Emerging growth company ☐
If an emerging growth company, indicate by check mark if the registrant has elected not to use the extended transition period for complying with any new or revised financial accounting standards provided pursuant to Section 13(a) of the Exchange Act. ☐
Item 1.01 | Entry into a Material Definitive Agreement. |
Agreement and Plan of Merger
Overview
On July 28, 2023, Reata Pharmaceuticals, Inc. (“Reata” or the “Company”), Biogen Inc. (“Biogen”) and River Acquisition, Inc. (“Merger Sub”), a Delaware corporation and a wholly-owned subsidiary of Biogen, entered into an Agreement and Plan of Merger (the “Merger Agreement”), pursuant to which, and upon the terms and subject to the conditions set forth therein, Merger Sub will be merged with and into Reata (the “Merger”), with Reata surviving the Merger as a wholly-owned subsidiary of Biogen.
The Merger Agreement was unanimously approved by Biogen’s Board of Directors (the “Biogen Board”). Reata’s Board of Directors (the “Reata Board”) has unanimously (i) determined that the Merger Agreement and the transactions contemplated thereby, including the Merger, are advisable, fair to and in the best interests of Reata and its stockholders, and declared it advisable for Reata to enter into the Merger Agreement, (ii) approved and declared advisable the execution and delivery by Reata of the Merger Agreement, the performance by Reata of its covenants and agreements contained in the Merger Agreement and the consummation of the Merger and the other transactions contemplated by the Merger Agreement upon the terms and subject to the conditions contained therein, (iii) directed that the adoption of the Merger Agreement be submitted to a vote at a special meeting of the stockholders of Reata (the “Reata Special Meeting”) and (iv) resolved, subject to the terms and conditions set forth in the Merger Agreement, to recommend that the Merger Agreement be adopted by the stockholders of Reata.

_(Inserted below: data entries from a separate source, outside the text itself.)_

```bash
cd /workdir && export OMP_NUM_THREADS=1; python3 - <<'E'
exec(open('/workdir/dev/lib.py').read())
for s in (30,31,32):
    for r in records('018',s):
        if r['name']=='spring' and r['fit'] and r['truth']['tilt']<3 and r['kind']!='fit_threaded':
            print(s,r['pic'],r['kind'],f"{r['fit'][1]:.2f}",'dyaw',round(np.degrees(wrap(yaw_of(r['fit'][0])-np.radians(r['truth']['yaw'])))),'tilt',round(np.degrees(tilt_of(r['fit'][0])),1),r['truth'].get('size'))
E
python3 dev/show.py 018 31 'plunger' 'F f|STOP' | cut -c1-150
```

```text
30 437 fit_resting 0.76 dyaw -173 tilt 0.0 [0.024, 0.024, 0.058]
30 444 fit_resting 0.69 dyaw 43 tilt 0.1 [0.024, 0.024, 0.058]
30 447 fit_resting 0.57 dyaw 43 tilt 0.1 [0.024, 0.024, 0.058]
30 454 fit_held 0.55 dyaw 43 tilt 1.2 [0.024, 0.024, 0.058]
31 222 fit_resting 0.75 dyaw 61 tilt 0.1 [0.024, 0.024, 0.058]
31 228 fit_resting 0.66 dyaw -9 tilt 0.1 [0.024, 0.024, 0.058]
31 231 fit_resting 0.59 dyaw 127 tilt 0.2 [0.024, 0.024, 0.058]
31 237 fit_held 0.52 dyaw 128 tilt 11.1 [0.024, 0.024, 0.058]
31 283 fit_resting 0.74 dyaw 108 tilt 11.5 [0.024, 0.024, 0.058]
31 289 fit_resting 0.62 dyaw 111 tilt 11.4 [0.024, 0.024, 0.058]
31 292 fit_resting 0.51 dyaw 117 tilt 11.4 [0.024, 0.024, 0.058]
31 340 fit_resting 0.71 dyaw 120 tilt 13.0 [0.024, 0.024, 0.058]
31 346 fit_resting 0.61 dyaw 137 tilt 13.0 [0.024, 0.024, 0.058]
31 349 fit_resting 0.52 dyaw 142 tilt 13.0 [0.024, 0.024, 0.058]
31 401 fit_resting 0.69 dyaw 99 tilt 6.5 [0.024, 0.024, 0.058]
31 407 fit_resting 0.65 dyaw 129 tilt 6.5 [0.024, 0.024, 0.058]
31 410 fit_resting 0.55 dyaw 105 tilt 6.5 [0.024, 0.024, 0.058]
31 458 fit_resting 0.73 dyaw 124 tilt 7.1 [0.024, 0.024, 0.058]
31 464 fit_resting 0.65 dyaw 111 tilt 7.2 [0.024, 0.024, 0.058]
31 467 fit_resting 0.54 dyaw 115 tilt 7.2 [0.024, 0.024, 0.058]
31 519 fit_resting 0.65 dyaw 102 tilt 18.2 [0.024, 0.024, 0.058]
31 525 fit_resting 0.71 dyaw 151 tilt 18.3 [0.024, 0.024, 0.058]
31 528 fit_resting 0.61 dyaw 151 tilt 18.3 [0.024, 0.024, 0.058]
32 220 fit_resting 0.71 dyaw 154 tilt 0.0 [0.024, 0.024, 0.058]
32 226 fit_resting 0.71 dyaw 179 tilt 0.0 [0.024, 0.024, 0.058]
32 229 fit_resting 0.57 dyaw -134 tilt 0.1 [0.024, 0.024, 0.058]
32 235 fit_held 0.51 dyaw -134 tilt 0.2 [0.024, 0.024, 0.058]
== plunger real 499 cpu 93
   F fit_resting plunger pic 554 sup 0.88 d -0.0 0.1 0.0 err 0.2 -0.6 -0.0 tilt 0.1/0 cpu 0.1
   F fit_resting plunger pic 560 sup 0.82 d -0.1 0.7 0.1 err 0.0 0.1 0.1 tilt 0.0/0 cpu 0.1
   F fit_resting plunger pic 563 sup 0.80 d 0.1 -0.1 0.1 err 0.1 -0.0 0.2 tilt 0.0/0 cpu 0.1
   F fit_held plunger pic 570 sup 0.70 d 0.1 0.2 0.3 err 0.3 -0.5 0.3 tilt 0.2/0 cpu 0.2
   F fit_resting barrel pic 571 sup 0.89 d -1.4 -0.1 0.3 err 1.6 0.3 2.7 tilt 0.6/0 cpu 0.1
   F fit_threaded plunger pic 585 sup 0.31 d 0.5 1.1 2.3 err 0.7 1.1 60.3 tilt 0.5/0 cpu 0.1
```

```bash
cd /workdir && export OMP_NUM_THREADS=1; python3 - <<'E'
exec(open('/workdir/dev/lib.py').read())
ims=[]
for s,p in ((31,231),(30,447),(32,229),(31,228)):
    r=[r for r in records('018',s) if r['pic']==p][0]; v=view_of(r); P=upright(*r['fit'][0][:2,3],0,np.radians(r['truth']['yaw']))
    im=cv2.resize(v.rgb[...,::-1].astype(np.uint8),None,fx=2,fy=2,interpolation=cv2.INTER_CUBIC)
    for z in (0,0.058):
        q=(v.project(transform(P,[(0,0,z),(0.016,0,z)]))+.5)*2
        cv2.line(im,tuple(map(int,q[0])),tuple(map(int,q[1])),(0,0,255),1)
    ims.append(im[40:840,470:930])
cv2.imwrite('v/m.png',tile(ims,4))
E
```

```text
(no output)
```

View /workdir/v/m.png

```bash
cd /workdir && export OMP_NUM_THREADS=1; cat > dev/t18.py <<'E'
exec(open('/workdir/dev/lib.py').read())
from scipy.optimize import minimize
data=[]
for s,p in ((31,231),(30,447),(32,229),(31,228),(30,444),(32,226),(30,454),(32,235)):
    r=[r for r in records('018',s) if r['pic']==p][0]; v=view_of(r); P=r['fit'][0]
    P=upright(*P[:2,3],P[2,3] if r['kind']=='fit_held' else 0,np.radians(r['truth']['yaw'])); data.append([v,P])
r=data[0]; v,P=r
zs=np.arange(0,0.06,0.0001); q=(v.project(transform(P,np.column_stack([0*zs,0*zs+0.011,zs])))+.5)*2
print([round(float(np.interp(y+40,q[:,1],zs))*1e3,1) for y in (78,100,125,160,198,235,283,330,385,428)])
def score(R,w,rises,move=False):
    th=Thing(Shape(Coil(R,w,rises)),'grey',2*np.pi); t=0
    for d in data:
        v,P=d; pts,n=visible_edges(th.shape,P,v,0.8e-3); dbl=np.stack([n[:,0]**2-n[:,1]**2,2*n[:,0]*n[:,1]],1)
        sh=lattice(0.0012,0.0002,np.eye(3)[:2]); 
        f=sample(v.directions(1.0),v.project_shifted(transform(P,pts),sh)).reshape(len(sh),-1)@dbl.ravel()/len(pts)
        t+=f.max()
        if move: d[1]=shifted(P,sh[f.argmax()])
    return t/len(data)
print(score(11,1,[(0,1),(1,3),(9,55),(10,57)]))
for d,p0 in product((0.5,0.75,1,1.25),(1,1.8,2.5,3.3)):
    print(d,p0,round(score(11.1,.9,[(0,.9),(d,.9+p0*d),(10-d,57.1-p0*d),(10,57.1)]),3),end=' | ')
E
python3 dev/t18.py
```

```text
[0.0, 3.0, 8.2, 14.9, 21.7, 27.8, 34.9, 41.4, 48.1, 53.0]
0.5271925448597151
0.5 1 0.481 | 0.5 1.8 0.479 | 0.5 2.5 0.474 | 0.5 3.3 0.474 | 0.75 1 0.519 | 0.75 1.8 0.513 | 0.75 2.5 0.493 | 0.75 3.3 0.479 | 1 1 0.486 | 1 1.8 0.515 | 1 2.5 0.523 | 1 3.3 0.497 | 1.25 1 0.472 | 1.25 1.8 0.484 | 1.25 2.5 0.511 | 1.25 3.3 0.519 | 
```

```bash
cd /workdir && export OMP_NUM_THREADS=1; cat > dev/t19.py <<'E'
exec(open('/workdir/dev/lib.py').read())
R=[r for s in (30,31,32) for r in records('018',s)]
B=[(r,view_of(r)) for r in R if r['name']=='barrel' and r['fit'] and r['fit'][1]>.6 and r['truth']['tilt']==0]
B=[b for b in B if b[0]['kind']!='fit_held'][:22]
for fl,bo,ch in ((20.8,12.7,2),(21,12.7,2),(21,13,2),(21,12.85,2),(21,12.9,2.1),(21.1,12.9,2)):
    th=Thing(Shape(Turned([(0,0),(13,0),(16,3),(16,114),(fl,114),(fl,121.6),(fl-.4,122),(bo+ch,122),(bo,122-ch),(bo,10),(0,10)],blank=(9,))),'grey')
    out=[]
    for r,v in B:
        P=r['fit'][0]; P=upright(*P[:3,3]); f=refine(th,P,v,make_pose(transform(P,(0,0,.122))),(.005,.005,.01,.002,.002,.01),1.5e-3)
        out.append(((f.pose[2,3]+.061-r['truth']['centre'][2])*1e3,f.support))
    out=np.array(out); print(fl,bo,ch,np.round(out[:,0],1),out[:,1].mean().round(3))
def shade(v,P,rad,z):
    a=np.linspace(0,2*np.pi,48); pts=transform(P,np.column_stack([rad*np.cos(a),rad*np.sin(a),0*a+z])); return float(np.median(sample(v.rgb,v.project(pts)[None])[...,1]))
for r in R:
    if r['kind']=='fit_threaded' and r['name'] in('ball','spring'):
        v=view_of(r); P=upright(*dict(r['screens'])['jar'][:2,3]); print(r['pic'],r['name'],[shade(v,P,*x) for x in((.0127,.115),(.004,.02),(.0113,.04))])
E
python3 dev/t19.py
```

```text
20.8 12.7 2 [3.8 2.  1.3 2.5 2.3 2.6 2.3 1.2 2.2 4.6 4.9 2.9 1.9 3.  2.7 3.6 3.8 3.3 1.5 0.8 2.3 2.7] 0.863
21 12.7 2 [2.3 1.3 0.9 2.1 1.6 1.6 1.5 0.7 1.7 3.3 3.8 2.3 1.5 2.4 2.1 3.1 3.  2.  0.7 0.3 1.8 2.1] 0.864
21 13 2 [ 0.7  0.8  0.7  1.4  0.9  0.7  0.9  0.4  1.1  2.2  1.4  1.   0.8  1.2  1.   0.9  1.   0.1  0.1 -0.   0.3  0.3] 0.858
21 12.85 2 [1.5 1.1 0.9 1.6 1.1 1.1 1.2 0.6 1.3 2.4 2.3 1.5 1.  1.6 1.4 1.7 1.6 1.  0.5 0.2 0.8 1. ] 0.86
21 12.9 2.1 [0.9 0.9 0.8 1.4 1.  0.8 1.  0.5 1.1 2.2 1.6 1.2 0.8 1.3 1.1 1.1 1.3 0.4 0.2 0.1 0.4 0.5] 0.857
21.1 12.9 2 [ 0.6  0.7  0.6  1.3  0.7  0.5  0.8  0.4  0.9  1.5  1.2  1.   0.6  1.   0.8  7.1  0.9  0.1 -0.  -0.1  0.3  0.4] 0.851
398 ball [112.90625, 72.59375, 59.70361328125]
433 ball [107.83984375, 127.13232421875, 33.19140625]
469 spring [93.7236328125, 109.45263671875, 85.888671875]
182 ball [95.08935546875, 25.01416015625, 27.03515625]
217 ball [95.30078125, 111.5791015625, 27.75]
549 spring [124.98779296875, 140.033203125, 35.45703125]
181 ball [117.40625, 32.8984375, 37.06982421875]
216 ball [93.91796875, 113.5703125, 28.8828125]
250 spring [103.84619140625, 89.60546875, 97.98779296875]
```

Merger Consideration and Treatment of Equity Awards
Subject to the terms and conditions of the Merger Agreement, at the effective time of the Merger (the “Effective Time”), each share of Class A common stock, par value $0.001 per share, of Reata (the “Class A Common Stock”) issued and outstanding immediately prior to the Effective Time and each share of Class B common stock, par value $0.001 per share, of Reata (the “Class B Common Stock” and, together with the Class A Common Stock, the “Reata Common Stock”) issued and outstanding immediately prior to the Effective Time (in each case except for (i) shares of Reata Common Stock owned by Biogen, Merger Sub or Reata, or by any direct or indirect wholly-owned subsidiary of Biogen, Merger Sub or Reata, in each case, immediately prior to the Effective Time; and (ii) any shares of Reata Common Stock with respect to which statutory rights of appraisal have been properly and validly demanded) will be automatically canceled and converted into the right to receive $172.50 in cash, without interest and subject to any applicable withholding taxes (the “Merger Consideration”). In addition, effective as of immediately prior to the Effective Time, (i) each outstanding Reata stock option, whether vested or unvested, will be automatically canceled and converted into the right to receive an amount in cash, without interest, equal to the product of (A) the number of shares of Reata Common Stock underlying such option immediately prior to the Effective Time multiplied by (B) the amount, if any, by which the Merger Consideration exceeds the exercise price per share of such option, and (ii) each outstanding Reata restricted stock unit (“RSU”) will be automatically canceled and converted into the right to receive an amount in cash, without interest, equal to the product of (A) the number of shares of Reata Common Stock underlying such RSU immediately prior to the Effective Time multiplied by (B) the Merger Consideration, in each case, subject to any applicable withholding taxes.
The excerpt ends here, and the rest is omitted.